Ce que ne sait pas, ou ne veut pas savoir Onfray, c’est que l’athéisme, son athéisme, n’est que le dernier avatar des monothéismes qu’il décrie. C’est la version finale, ultime, entièrement débarrassée des personnages humains (conceptuels ou non) derrière une égalité proprement mathématisée et informatisée. Je veux bien qu’on se révolte contre cette égalisation inégalitaire poussée à l’extrême jusque dans le non-humain, et qui rejoint d’ailleurs par là les philosophies orientales les plus cyniquement empiriques. Mais pourquoi, alors, se retourner en montrant les dents contre ceux qui ont précisément tenté de ralentir ce mouvement d’inhumanisation ? Pourquoi se retourner contre Freud lorsque –tout indubitable conservateur qu’il fut politiquement par ailleurs- il nous incite à débonder nos haines inconscientes, notre pulsion thanatophilique ? Lorsqu’il nous incite à reconnaître que la vie elle-même, dont la sexualité est un ressort essentiel, hésite entre la compétition enragée et l’amour, et alimente nos rêves les plus cruels mais aussi les plus terrifiés ? Il y a, dans la rage d’Onfray, quelque chose qui, parce qu’il ne veut pas s’analyser, récuse du même coup la psychanalyse comme tentative assez civilisée de supporter nos obligations démocratiques. Car, pour le dire simplement, ce n’est plus le monothéisme notre problème, c’est celui, réduit à l’os, qui a été depuis toujours la cause des monothéismes : le scandale psychique que constitue toujours le fait d’avoir à castrer la génération précédente pour faire la place de l’actuelle.

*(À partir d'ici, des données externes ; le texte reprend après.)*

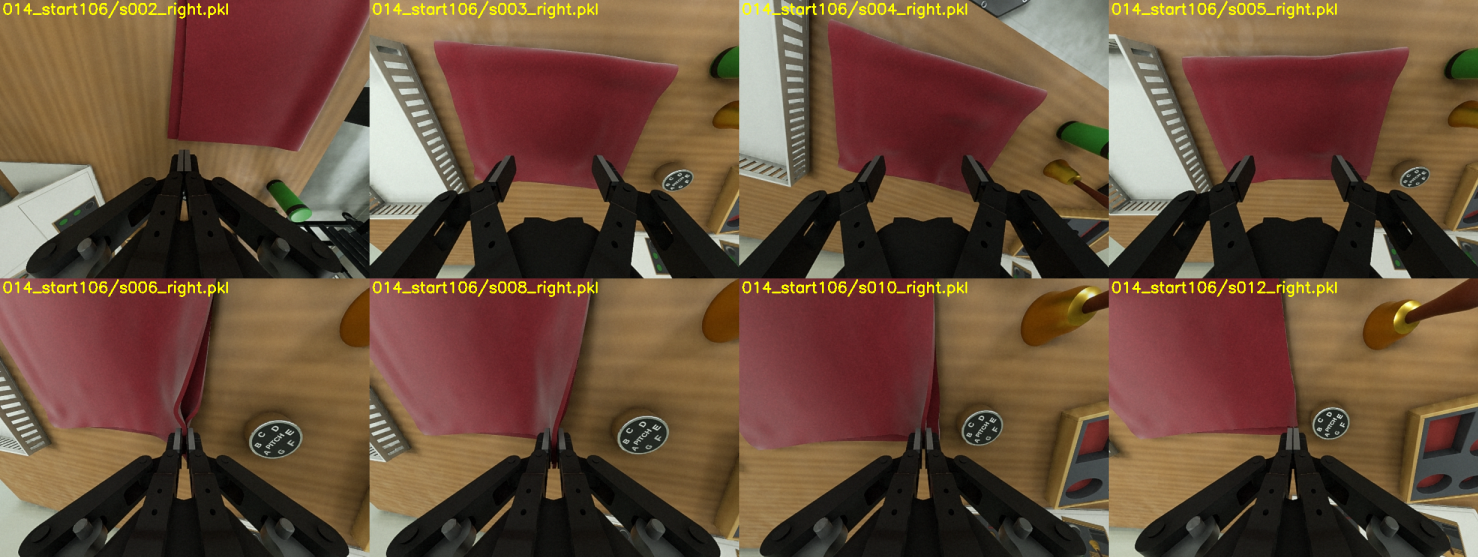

Et je crains que, dans le cas de Michel Onfray, l'analyse du "crépuscule de l'idole" ne soit qu'une mouture de plus de l'annonce jubilatoire par le fils de la mort du père, annonce d'autant plus tonitruante que le père en question avait précisément bien montré le danger d'y parvenir dans le réel, pour autant qu'au fond, nous sommes nous-mêmes guettés par nos enfants.
N'est-il pas plus sage d'admettre que, pour que l'enfer ne soit pas les autres (pères comme fils) nous devrions plutôt laisser une place à la tolérance mutuelle ?
Denis Duclos,
Anthropologue, directeur de recherche au CNRS
(lire aussi l'excellent article de Guy-Félix Duportail dans le monde du 7 mai 2010 : lien ci dessous)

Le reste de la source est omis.